От Ярослава состояние Аксиньи не укрылось. Сердце еще больше наполнилось нежностью, сродни отцовской. Брать ее в таком состоянии на ложе он не желал. "Пусть поживет, успокоится, привыкнет!" - рассуждал он, - "Окружу голубку такой заботой, что сама ко мне потянется!" Он шагнул к девушке, но руки не протянул:
-Ты, Аксинья, не бойся, через силу не подступлюсь к тебе! Только на лицо твое светлое разреши смотреть - любоваться!
Аксинья взглянула на князя немного удивленно, недоверчиво. Что же это? Привез ее для утех, а говорит, что не тронет? Чего же хочет от нее тогда этот странный человек, именуемый князем, в чьей воле жизни и смерти людские?
Слово свое князь держал. Каждый день, покуда Ярослав был занят державными делами, Аксинья была предоставлена сама себе. Возвращаясь в терем, князь сначала приводил себя в порядок, а уж потом звал Аксиньюшку, полюбоваться, потешить свое сердце. Она приходила, садилась по его приказу на лавку, густо краснела и глядела в пол, слушая ласковые речи князя:
-Проси чего желаешь, соловушка, все в миг исполню!
-К матушке хочу, повидаться! - еле слышно шептала Аксинья.
-Завтра же по утру отправишься! - обещал Ярослав и все исполнялось так, как говорил он.
У дома матушки Аксинья встретила однажды Ивана От того, как он посмотрел на нее, сердце забилось бешено, застучало в висках. Глазами он делал Аксинье какие-то знаки, значение которых девушка понять не могла, однако выяснить, чего желал Ванятка не посмела.
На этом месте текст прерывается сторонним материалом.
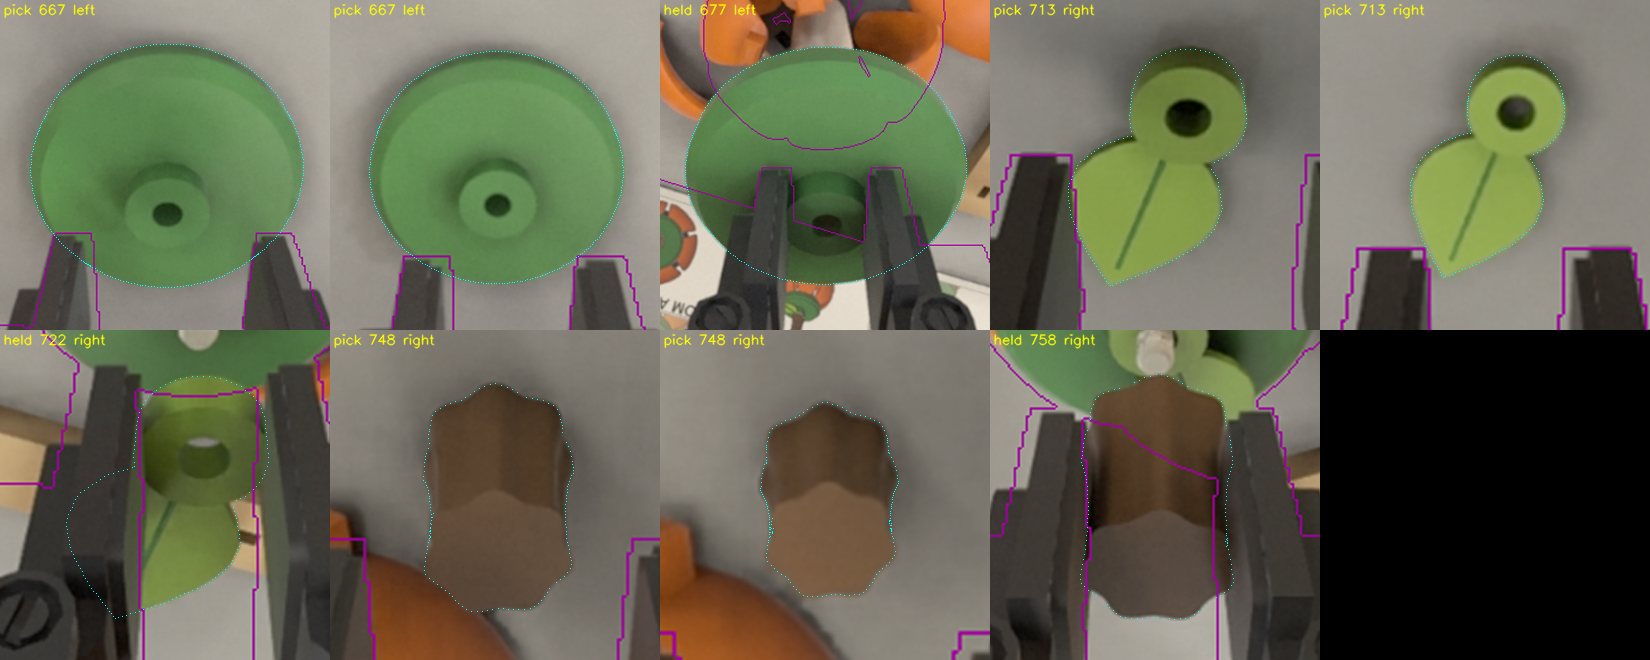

Постепенно Аксинья начала привыкать к жизни при князе. Он не сильно досаждал ей, вечерние его "гляделки" становились делом привычным и уже не вызывали того отвращения, что прежде. Она убедилась, что не тронет князь против ее воли, а убедившись перестала бояться. Но вести себя продолжала как в первые дни, убедившись что это надежно защищает ее от посягательств князя на большее. Опустив глаза скромно, да прошелестев слово тихо, можно было выпросить у Ярослава все, чего желала ее душа. Запросы Аксиньи становились все более весомыми. В сундуках стали появляться драгоценные каменья, украшения, соболя, подаренный Ярославом. Нравилась ей теперь и власть, при обретенная без малейшего усилия с ее стороны. Перед молоденькой девочкой вдруг стали склоняться бояре с воеводами, если случайно сталкивались с ней в переходах терема или на дворе. И внезапно Аксинья поняла, что власть открывает пред ней возможности гораздо более широкие, нежели богатства. Уже не опускала глаза, когда шествовала по хоромам просторным, не отвечала робко на вопросы челяди, начала отдавать приказания и они выполнялись беспрекословно. Только перед Ярославом еще тупила очи, понимая, что этим и берет над ним, в том ее сила.
Только Аксинья начала привыкать к своей новой роли, во вкус входить, как Ярослав, объявил ей, что жить она теперь будет в Лыбеде. На сей раз неподдельные слезы потекли из прекрасных глаз девушки, правда князь и не подозревал, что причина их вовсе не угроза расставания с ним.
-Чем же я прогневила тебя? - спросила Аксинья, глядя в пол и прикладывая к глазам платочек с вышитой на нем большой ромашкой.
-Что-ты, лебедушка, можно ли на тебя гневаться? - растрогался Ярослав, протягивая к Аксиньи руки.
Она невольно отступила на шаг.
-Почто тогда гонишь?
-Не гоню! Была бы моя воля - на шаг от себя не отпустил бы! - с жаром сказал Ярослав, - Княгиня Ингигерда в Киев прибывает...
Впервые красавица подняла глаза и глянула на Ярослава прямо. Ему показалось, что взгляд ее проник в самое сердце, упрекнул его за подлость.
"Княгиня! Жена законная! А кто ж я, тогда, приживалка бессловесная?" - пронеслось в голове у Аксиньи. Первый раз пожалела она, что держала князя на расстоянии, не подпускала и потому не привязала к себе еще больше. Покопалась в своей душе и поняла, что даже сейчас не готова к такому шагу. Попросила у Ярослава разрешения сборы начать.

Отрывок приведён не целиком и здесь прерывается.